Charlie told me whenever he met a new acquaintance and he said he was a roundup cook by profession, he looked on him with some doubt as to his being human.

I was associated with Charlie for a good many years and I think I knew him as well as anybody could, and I think as a man and a friend he had very few equals. He was a fine Western artist, but Will Rogers said Charlie would have been a great man if he couldn’t have painted a fence post. I thing that told the whole story.

Charlie enjoyed telling jokes on himself, which very few people do. He told me about one time the Captain of the Judith Basin Roundup sent another cowboy and himself to the Moccasin Roundup to rep (that was to gather any cattle that had drifted from their home range). The other man took a violin which he played a little, and Charlie took some paint and some brushes. The next year the boss of the Basin Range met the boss of the Moccasin Range and said, “What was the matter last year? I had a lot of cattle over on your range. I sent two men over there and didn’t get hardly any cattle.”

The other boss said, “What the Hell could you expect? You sent a fiddler and a painter over there to act as cowboys.”

All during Charlie Russell’s life as a cowboy he drew pictures for pastime—sometimes with a lead pencil and sometimes with a paint brush and even in his earliest and rough work, one could always recognize the man or horse that he had used for the picture. We used to wonder at those pictures but he (or us) never dreamed that he was the making of the greatest Western artist of his day, which I believe has been conceded by art critics.

The last riding for wages that Charlie did was for the Bear Paw Pool at Chinook on Milk River. They were a combination of the Judith Basin Pool that he had worked for several years, but had moved their cattle across the Missouri River into the Bear Paw country. Charlie told me the reason he quit punching cows. The last winter he stayed in Chinook him and some other boys had a cabin that they wintered in and it was so cold they put on German socks and lined mittens10 to cook and eat breakfast, and nearly froze at that. I think it was in the year 1892 he bid goodbye to the range and saddled and packed his horses and headed for Great Falls to try his luck at painting.
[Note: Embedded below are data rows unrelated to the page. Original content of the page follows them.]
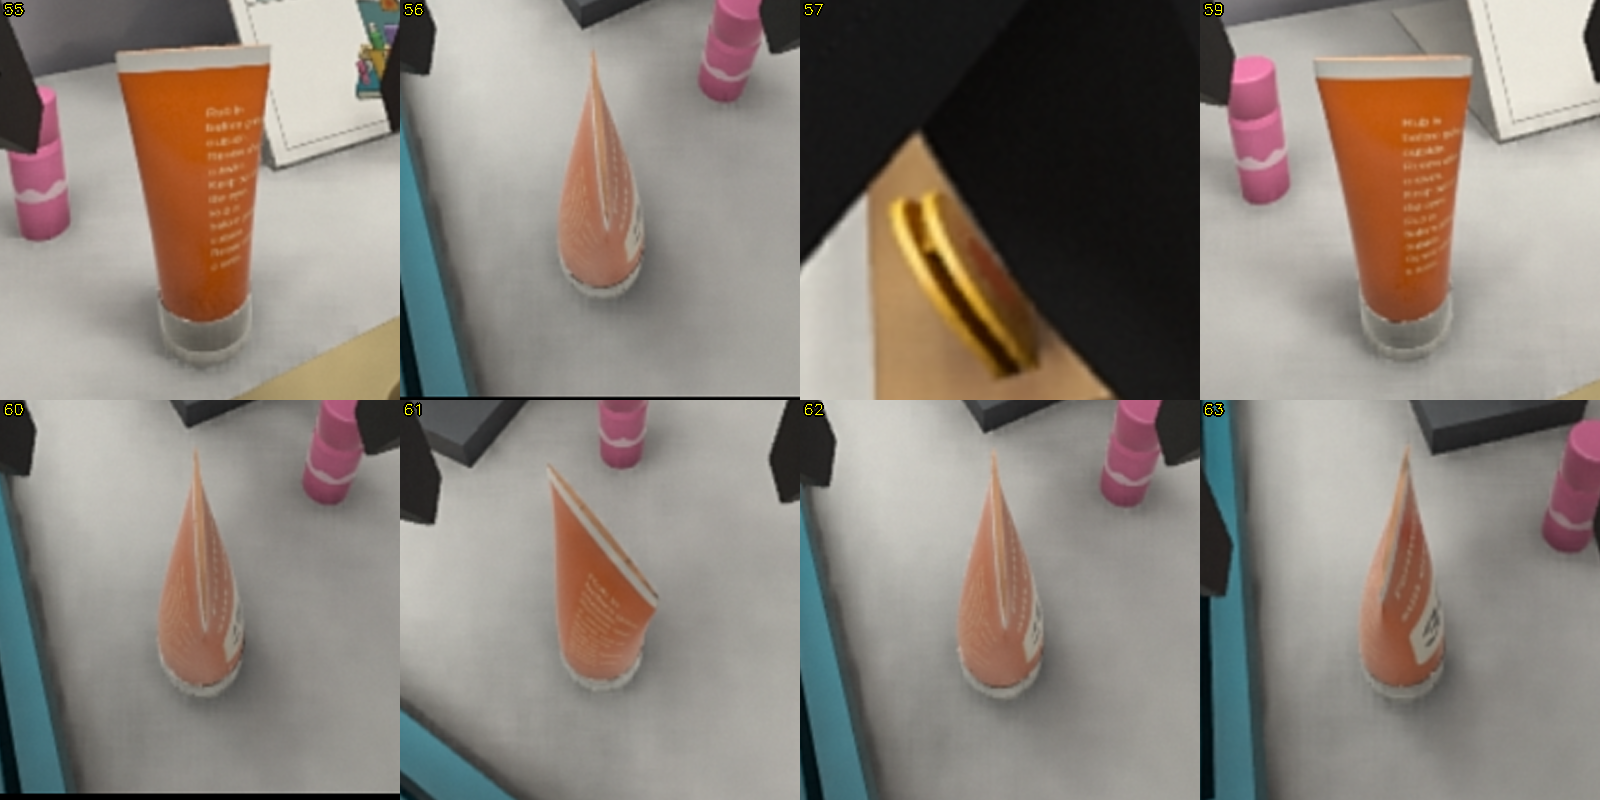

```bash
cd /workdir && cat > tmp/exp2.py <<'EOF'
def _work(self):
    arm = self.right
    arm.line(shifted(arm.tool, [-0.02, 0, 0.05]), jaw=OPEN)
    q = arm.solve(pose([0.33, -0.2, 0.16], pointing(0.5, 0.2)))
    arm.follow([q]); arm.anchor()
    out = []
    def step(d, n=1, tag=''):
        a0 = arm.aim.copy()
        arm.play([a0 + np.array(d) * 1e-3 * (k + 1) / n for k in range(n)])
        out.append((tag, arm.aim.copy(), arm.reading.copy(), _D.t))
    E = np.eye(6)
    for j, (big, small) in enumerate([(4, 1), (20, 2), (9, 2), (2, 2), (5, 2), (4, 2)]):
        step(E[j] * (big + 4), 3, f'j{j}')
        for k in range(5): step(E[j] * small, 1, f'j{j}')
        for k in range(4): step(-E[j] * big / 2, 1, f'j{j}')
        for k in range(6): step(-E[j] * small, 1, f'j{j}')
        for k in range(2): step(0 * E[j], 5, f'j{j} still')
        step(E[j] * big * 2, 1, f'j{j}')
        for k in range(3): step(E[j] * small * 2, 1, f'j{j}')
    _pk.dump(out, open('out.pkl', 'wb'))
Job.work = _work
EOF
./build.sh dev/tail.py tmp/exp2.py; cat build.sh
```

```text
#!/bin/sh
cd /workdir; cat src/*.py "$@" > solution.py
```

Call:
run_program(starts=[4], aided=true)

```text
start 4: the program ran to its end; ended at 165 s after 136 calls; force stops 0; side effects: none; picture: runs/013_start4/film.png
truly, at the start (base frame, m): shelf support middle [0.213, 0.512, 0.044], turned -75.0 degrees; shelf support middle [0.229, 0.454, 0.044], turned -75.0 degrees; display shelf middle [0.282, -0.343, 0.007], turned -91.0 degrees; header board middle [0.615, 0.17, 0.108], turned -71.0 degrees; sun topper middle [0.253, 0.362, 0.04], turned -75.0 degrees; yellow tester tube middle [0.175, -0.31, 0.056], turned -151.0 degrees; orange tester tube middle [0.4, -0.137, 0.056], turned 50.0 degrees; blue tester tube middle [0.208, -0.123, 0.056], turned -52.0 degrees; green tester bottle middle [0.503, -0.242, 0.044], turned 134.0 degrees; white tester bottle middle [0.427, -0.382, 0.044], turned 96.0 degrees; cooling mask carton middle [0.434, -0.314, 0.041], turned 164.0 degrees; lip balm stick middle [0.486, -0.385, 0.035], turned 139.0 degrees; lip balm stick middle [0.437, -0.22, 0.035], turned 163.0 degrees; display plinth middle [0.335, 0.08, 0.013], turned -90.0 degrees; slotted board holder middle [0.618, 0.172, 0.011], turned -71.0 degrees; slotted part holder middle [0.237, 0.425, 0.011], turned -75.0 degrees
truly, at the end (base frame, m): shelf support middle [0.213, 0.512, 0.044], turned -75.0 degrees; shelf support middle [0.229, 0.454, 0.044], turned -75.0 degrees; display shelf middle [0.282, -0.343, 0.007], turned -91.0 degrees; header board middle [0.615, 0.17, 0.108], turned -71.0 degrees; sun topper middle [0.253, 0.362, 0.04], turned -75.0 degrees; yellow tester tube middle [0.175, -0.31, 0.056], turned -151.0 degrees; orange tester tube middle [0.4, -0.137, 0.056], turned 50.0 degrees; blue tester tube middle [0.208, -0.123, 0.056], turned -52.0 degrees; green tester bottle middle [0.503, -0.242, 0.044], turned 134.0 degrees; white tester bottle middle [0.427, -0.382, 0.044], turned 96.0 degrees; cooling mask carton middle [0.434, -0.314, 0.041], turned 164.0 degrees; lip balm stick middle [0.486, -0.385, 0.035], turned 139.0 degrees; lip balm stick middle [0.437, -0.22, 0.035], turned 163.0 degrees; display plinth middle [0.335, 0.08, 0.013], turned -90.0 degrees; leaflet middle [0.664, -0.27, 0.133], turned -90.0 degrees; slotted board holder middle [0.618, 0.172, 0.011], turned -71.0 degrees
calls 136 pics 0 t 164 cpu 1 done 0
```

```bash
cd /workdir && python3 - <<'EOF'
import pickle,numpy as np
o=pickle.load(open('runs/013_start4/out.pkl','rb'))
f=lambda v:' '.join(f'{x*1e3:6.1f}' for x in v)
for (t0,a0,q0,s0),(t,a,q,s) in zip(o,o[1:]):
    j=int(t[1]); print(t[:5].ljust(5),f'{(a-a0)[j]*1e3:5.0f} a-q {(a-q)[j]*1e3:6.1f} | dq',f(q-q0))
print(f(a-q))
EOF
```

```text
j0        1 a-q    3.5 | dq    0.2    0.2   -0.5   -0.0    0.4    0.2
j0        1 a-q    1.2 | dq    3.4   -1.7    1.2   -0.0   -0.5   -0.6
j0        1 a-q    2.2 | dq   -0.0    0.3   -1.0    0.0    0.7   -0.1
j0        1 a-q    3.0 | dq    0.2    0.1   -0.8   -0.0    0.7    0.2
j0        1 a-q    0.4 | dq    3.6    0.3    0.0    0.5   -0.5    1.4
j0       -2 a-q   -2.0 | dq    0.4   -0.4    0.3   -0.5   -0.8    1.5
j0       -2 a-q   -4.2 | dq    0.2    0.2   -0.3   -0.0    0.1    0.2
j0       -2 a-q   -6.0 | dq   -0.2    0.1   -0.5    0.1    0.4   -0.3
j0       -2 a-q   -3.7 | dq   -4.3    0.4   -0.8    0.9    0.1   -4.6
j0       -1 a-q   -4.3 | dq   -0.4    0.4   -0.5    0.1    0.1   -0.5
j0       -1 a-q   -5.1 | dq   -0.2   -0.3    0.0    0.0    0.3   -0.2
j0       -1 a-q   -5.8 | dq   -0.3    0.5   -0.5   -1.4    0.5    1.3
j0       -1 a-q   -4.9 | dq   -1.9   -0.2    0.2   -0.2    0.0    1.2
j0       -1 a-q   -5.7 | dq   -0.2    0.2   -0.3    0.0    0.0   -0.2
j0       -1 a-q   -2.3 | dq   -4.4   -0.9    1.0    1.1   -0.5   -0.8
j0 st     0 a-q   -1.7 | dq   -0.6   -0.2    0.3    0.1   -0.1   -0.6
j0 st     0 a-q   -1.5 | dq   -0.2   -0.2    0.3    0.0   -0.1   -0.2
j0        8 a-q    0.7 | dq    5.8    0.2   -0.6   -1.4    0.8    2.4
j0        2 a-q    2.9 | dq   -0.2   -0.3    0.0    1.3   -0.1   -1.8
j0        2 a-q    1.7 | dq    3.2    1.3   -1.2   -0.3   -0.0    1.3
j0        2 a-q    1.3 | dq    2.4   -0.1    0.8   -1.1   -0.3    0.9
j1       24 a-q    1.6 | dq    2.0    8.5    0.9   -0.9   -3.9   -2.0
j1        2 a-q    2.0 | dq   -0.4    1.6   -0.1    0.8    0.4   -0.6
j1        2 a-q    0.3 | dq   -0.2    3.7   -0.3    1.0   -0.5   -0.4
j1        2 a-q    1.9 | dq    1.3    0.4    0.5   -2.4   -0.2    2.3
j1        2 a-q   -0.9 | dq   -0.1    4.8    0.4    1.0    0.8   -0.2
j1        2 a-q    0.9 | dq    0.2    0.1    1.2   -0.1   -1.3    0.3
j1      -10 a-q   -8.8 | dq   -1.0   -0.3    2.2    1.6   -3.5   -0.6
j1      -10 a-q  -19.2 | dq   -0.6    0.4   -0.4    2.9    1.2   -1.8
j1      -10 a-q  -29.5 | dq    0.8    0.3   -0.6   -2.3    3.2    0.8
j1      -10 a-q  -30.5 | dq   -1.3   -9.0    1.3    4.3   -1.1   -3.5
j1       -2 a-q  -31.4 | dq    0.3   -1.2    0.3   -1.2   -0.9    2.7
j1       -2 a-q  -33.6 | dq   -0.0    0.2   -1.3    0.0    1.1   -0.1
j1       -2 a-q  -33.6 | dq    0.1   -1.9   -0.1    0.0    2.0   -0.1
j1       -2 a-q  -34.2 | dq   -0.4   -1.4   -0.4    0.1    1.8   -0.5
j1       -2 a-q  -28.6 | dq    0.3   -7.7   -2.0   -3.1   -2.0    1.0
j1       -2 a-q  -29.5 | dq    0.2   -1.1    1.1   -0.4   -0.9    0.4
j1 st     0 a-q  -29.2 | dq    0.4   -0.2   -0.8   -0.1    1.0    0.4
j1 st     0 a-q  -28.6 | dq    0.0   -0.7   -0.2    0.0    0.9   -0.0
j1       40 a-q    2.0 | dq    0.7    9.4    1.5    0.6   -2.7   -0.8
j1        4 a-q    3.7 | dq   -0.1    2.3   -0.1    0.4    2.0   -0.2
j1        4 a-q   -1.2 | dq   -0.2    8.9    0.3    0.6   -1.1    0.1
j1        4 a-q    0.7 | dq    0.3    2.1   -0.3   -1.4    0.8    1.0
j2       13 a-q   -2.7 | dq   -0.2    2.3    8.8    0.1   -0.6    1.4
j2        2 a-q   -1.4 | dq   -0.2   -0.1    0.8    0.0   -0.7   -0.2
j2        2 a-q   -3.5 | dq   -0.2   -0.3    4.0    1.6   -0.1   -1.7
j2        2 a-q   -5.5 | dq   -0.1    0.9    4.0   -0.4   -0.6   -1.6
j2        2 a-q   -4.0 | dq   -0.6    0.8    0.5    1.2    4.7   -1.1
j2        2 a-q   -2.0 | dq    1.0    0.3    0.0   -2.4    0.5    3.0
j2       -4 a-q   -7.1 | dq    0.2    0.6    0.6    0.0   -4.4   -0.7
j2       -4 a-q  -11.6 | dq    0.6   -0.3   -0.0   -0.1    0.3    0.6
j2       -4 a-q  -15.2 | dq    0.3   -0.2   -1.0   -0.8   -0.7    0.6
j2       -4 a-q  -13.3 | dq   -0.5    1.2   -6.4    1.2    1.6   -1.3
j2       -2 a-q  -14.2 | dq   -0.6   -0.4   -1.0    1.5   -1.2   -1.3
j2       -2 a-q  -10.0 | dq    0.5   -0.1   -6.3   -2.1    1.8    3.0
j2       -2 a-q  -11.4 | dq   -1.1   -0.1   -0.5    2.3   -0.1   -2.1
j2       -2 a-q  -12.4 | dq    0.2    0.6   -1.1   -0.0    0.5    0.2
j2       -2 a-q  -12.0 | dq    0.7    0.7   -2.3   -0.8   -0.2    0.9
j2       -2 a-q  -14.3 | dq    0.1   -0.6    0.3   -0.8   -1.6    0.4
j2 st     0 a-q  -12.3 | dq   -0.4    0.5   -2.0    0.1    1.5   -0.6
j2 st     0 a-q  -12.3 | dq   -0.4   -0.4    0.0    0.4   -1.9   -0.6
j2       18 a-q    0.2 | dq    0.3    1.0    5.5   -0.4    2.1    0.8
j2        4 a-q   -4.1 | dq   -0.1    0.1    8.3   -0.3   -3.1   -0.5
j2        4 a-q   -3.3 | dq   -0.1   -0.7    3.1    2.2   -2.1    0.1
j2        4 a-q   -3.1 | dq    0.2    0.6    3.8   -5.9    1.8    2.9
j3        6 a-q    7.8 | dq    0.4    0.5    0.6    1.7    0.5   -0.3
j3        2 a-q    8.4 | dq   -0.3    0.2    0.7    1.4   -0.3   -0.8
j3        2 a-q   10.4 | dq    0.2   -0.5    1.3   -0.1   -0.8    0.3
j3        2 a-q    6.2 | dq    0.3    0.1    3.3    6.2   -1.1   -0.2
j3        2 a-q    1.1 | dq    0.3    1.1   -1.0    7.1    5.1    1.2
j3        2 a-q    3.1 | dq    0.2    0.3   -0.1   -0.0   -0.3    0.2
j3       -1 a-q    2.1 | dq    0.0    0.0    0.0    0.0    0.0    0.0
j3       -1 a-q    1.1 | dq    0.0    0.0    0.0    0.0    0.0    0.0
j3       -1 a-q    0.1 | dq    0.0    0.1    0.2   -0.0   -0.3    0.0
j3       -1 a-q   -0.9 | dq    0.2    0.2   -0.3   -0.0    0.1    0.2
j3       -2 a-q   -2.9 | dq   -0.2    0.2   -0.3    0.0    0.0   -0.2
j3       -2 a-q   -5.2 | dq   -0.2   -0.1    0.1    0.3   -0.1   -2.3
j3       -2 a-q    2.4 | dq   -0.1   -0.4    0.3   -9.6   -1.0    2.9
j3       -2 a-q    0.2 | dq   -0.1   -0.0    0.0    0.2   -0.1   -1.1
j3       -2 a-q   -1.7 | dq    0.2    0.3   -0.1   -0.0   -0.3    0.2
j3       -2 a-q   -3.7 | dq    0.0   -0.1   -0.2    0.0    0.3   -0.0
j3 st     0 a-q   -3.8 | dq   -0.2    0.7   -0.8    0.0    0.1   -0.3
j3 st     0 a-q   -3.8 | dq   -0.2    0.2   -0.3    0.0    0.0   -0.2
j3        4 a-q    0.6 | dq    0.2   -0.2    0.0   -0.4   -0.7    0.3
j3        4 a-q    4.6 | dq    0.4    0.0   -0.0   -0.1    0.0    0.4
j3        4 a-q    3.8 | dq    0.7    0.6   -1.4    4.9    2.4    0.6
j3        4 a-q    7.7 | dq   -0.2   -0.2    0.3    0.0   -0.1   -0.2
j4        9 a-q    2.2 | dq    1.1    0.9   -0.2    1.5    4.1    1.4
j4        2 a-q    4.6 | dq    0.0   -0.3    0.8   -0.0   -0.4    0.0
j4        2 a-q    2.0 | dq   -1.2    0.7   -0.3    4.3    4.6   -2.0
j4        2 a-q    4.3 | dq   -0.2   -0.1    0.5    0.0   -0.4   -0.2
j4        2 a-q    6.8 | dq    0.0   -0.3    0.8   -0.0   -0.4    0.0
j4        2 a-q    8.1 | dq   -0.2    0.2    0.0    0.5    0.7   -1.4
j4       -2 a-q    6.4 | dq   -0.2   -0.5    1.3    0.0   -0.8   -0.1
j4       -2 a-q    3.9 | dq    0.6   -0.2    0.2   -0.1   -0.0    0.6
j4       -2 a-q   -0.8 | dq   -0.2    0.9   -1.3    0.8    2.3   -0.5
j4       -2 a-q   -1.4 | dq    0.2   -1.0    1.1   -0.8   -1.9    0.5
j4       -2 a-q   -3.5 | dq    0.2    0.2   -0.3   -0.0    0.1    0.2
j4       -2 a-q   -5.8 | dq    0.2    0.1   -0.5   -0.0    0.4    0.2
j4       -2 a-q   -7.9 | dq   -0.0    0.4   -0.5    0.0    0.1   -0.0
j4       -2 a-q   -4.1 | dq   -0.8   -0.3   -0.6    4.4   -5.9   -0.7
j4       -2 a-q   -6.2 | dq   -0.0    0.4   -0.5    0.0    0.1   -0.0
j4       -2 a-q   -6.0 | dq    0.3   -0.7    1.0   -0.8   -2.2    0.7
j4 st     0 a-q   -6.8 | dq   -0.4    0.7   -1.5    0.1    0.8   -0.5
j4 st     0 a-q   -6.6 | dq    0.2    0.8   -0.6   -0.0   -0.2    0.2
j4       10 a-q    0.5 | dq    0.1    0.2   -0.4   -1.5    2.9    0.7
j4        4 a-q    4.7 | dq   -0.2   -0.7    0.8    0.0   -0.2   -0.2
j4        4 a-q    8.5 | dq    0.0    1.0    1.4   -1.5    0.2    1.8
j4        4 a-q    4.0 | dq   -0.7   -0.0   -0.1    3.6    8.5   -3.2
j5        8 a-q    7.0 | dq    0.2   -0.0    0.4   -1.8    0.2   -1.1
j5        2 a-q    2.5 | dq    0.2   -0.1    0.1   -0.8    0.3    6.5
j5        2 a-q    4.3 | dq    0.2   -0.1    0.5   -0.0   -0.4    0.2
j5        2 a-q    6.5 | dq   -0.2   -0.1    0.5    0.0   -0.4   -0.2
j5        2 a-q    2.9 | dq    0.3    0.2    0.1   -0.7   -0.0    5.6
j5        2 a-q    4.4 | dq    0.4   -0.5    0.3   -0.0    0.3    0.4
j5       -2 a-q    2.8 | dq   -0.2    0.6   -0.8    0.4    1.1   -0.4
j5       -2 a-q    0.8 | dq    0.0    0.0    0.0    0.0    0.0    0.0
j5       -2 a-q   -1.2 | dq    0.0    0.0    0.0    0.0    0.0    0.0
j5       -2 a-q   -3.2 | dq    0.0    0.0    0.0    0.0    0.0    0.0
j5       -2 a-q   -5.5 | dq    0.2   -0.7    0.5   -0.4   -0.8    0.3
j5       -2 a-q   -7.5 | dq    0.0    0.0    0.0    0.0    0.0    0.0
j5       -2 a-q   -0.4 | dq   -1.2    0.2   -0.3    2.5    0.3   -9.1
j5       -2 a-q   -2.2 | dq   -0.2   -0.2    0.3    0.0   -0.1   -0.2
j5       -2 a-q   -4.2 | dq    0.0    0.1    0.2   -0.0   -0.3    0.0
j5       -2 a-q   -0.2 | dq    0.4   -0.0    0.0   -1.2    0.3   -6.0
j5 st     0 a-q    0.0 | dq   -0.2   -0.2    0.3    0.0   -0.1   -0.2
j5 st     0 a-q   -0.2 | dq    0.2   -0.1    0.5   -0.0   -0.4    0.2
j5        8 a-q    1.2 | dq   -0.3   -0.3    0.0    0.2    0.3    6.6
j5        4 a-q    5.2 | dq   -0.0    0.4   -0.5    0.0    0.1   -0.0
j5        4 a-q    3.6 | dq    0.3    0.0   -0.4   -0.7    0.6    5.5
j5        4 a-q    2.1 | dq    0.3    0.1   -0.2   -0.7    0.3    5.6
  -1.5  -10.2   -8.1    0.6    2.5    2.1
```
He told me he had tough going for quite awhile as he did not know the price to ask for a picture.

I have seen some of Charlie’s pictures that he sold for ten dollars at that time, that afterwards he sold one to the Prince of Wales for ten thousand dollars that I couldn’t see a great deal of difference. I think this money difference was due to his business manager—his wife, Nancy C. Russell, who certainly deserves great credit for making Charlie’s name famous. She is in very poor health at this time (1939) and has suffered for a long time but she has a great fighting heart and has never said “Whoa” in a bad place.

As a cowboy Charlie Russell was sure strong for cowboy decorations. As I look back on him now, I can see him, seldom with his shirt buttoned in the right button hole, and maybe dirty with part of one sleeve torn off, but his hat, boots, handkerchief and spurs and bridle11 were the heights of cowboy fashion. Of course those were the days when we didn’t get to town only two or three times a year, but when we did go to town we dressed like millionaires as long as our money lasted.

When Charlie quit riding and started painting for a living, some of his friends advised him to change his way of dress and get some city togs. That he would not do. He never liked suspenders or shoes and never wore them. He disliked fashion and said it was just an imitation of someone else. He always wore a good Stetson hat, a nice sash, and a good pair of boots—even after he had quit the range.

It reminds me of two city men I knew had come to a cow ranch12 on business and had an old-time cowboy taking them around. One day they were discussing the beauties of nature and when each one decided13 what he thought was the most beautiful thing he ever saw one of them asked the cowboy his idea of beauty. He promptly14 answered, “The prettiest thing I ever saw was a four year old fat steer5,” and he may have been right, as nature had given the steer everything it had to make it beautiful in its class, and he knew he was a steer and was satisfied with his lot and didn’t pretend to be anything but what he was.

That was the way I knew Charlie. He loved nature and the West and was Western from the soles of his feet to the top of his head and had the finest principle and the greatest philosophy I ever knew in anybody.

Charlie told me one of the worst troubles he had was some fellow would rush up to him and say, “Hello, Charlie, I am sure glad to see you.” Charlie would say, “I am glad to see you, too,” and to save his life he couldn’t place him. He would talk to him about everything he could think of, hoping the fellow would say something that would refresh his memory but usually without any success, and he said he had to be very careful to not say “No” or “Yes” in the wrong place and give himself away.

I remember, when I went back to Montana from Cripple Creek15, Colorado, in 1894, I came into town (Cascade16, Montana—where Charlie was living) in a box car, but didn’t tell Charlie how I arrived. In the few years I was away from Montana, Charlie heard I had been killed by a horse. I didn’t know anything about that report. So when I walked into his cabin we shook hands and had quite a talk—and, of course I thought he knew who I was. He was sitting by the stove frying bacon and I caught him looking at me in a sort of a puzzled way and I knew at once he didn’t know who I was. So I said to him, “You don’t know me.” He said, “Yes, I do.” “Well, who am I then?” He said, “If I didn’t know Con6 Price was dead, I would say you was him.”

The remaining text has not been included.